É por isso que usamos lâmpadas de infravermelho de alta penetração. Elas mudam o estado do vidro antes mesmo que a lâmina entre em contato com ele.
Veja como funciona: a maioria dos aquecedores apenas aquece a superfície do vidro, o que não é eficaz para placas muito espessas. Mas o infravermelho de onda curta é diferente. Ele penetra profundamente no vidro, em vez de simplesmente se refletir. Isso atua nas ligações moleculares exatamente onde você vai cortar, diminuindo a tensão interna e amolecendo o material.

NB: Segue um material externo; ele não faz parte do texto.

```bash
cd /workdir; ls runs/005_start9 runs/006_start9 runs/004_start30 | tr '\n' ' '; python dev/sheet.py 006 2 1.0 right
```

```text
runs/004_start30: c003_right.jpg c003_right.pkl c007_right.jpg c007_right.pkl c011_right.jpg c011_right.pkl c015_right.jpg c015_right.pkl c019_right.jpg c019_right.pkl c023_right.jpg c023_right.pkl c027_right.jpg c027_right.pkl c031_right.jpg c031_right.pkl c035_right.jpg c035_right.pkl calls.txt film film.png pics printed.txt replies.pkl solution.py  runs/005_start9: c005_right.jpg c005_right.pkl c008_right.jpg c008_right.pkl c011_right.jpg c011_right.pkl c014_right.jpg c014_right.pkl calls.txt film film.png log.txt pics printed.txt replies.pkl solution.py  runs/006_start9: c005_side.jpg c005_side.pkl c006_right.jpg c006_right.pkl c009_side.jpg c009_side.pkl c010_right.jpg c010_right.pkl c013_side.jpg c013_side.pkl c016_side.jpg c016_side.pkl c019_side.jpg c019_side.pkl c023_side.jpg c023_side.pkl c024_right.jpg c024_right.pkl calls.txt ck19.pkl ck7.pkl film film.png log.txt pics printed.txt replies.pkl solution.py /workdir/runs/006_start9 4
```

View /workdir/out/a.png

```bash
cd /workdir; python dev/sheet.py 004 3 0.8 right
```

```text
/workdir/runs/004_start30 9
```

Isso cria um “caminho térmico”. De repente, a roda de corte não precisa mais lutar contra o vidro – ela consegue deslizar através dele.
E suas ferramentas vão agradecer. Quando o vidro já está pré-aquecido, você não precisa forçar uma ruptura em um bloco frio e frágil. O corte fica mais preciso, e há menos resistência.
Já observamos que as rodas feitas de carboneto de tungstênio duram de 30% a 50% mais tempo, graças ao aquecimento adequado pelo infravermelho. Isso significa menos tempo gasto trocando peças.
Mas você não pode simplesmente aumentar o calor ao máximo. Se fizer isso, haverá um choque térmico. Nesse momento, o vidro pode quebrar de maneira inesperada. Tudo depende do equilíbrio entre a distância da lâmpada e o tempo que ela permanece no mesmo lugar.
Se o transportador ou o sistema de deslizamento se mover muito devagar, o vidro pode se deformar. Para evitar isso, recomendamos o uso de um controlador PID. Ele mantém a temperatura no nível ideal, permitindo que você obtenha os benefícios sem correr riscos.